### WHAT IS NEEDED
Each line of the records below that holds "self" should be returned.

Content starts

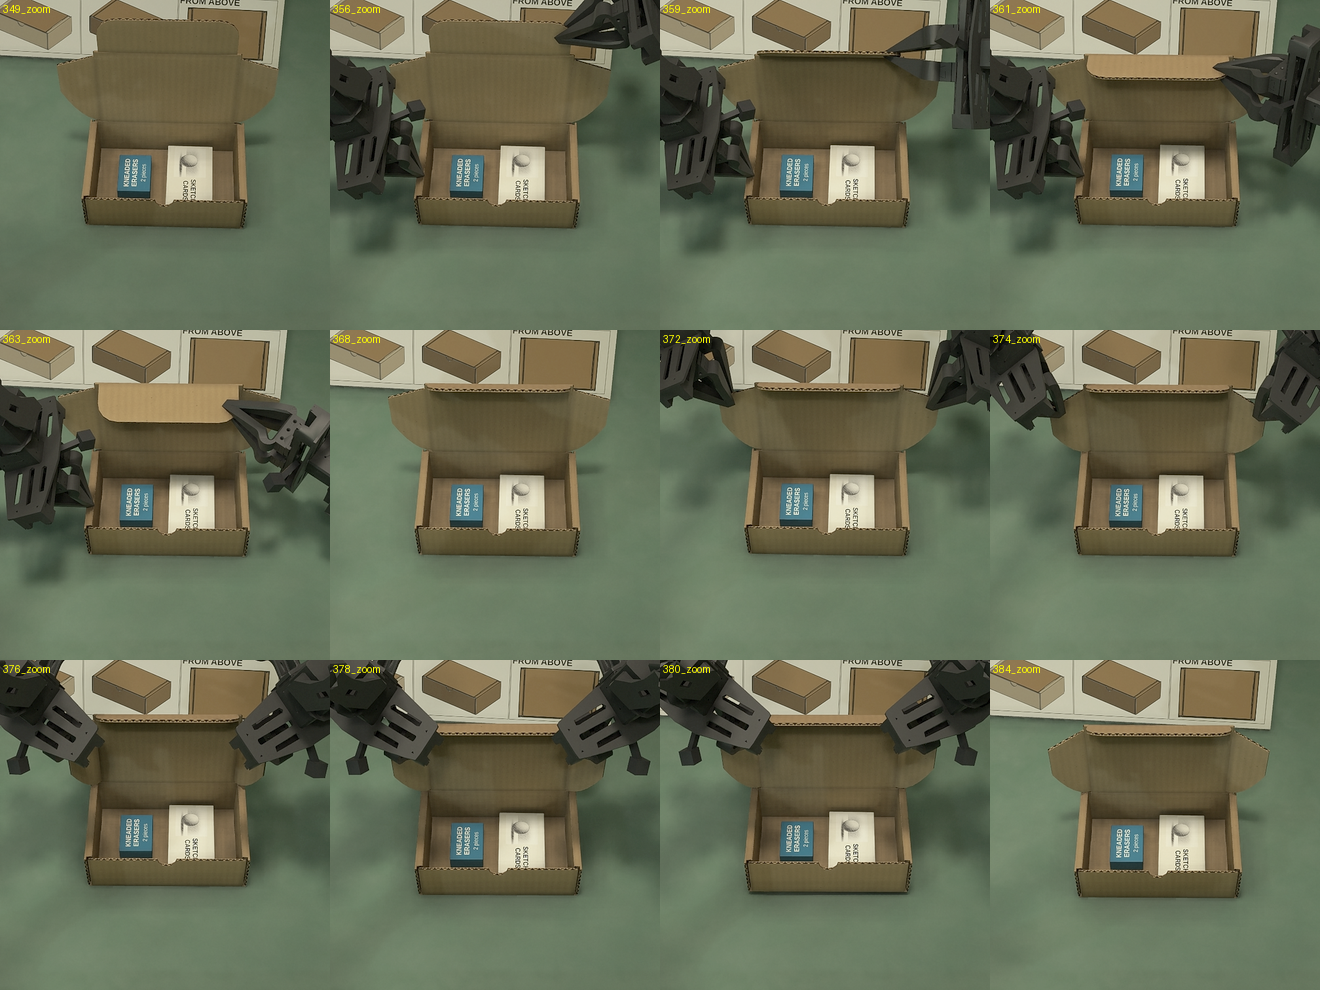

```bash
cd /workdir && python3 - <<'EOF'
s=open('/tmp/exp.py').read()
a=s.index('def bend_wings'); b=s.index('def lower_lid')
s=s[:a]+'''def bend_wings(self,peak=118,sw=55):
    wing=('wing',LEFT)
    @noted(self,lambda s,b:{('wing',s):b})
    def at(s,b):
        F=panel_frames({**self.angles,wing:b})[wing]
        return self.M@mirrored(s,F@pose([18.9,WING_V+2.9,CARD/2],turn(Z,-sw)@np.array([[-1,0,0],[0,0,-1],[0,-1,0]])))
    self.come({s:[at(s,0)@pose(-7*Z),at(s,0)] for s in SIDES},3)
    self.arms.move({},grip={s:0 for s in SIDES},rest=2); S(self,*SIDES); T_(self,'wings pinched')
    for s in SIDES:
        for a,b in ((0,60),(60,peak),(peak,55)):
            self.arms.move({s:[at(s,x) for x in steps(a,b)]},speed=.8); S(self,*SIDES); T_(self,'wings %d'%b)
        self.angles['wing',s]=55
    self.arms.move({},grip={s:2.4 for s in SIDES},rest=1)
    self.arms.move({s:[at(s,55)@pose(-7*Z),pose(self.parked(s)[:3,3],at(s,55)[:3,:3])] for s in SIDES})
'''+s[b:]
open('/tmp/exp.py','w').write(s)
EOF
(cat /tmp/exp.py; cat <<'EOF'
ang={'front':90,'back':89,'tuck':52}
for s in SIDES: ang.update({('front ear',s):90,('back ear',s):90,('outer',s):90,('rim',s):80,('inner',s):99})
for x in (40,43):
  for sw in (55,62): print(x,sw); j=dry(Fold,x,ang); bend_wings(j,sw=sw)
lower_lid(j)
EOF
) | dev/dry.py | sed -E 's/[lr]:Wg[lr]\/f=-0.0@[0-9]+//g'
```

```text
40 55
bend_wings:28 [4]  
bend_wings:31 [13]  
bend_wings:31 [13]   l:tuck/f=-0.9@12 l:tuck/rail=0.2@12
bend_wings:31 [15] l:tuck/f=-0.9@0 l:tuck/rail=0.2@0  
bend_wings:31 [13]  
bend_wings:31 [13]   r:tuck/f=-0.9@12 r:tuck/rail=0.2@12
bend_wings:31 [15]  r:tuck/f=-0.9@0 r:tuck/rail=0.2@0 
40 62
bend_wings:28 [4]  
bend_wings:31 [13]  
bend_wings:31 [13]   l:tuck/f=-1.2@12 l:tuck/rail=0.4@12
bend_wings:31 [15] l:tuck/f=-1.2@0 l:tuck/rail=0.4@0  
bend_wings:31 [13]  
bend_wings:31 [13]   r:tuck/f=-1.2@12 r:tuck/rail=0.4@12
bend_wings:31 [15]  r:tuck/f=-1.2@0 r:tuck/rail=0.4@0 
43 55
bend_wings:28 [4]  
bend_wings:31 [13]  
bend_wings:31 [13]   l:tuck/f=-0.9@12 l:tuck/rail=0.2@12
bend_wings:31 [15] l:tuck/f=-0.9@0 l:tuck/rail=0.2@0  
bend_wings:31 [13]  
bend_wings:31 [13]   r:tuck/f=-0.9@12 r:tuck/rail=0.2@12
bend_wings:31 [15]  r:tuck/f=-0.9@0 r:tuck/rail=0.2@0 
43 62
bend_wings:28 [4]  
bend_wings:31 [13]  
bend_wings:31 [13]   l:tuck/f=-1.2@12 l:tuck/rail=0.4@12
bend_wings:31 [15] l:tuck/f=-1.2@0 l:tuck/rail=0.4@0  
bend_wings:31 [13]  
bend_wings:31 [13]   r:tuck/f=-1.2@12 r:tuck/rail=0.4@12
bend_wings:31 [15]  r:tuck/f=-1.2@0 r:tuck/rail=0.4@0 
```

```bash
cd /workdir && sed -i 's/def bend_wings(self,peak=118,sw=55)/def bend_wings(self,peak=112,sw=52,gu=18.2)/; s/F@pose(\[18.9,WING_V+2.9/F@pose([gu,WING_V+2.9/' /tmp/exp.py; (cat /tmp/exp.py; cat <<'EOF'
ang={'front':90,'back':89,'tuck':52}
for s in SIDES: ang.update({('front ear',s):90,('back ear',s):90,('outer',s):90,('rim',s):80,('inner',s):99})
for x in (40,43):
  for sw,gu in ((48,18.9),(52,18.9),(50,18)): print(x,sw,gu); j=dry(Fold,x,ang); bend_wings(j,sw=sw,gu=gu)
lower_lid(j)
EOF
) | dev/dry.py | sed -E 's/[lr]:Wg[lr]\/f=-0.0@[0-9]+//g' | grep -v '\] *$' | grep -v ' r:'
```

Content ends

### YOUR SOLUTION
s=s[:a]+'''def bend_wings(self,peak=118,sw=55):
    @noted(self,lambda s,b:{('wing',s):b})
        F=panel_frames({**self.angles,wing:b})[wing]
        return self.M@mirrored(s,F@pose([18.9,WING_V+2.9,CARD/2],turn(Z,-sw)@np.array([[-1,0,0],[0,0,-1],[0,-1,0]])))
    self.come({s:[at(s,0)@pose(-7*Z),at(s,0)] for s in SIDES},3)
    self.arms.move({},grip={s:0 for s in SIDES},rest=2); S(self,*SIDES); T_(self,'wings pinched')
            self.arms.move({s:[at(s,x) for x in steps(a,b)]},speed=.8); S(self,*SIDES); T_(self,'wings %d'%b)
        self.angles['wing',s]=55
    self.arms.move({},grip={s:2.4 for s in SIDES},rest=1)
    self.arms.move({s:[at(s,55)@pose(-7*Z),pose(self.parked(s)[:3,3],at(s,55)[:3,:3])] for s in SIDES})
cd /workdir && sed -i 's/def bend_wings(self,peak=118,sw=55)/def bend_wings(self,peak=112,sw=52,gu=18.2)/; s/F@pose(\[18.9,WING_V+2.9/F@pose([gu,WING_V+2.9/' /tmp/exp.py; (cat /tmp/exp.py; cat <<'EOF'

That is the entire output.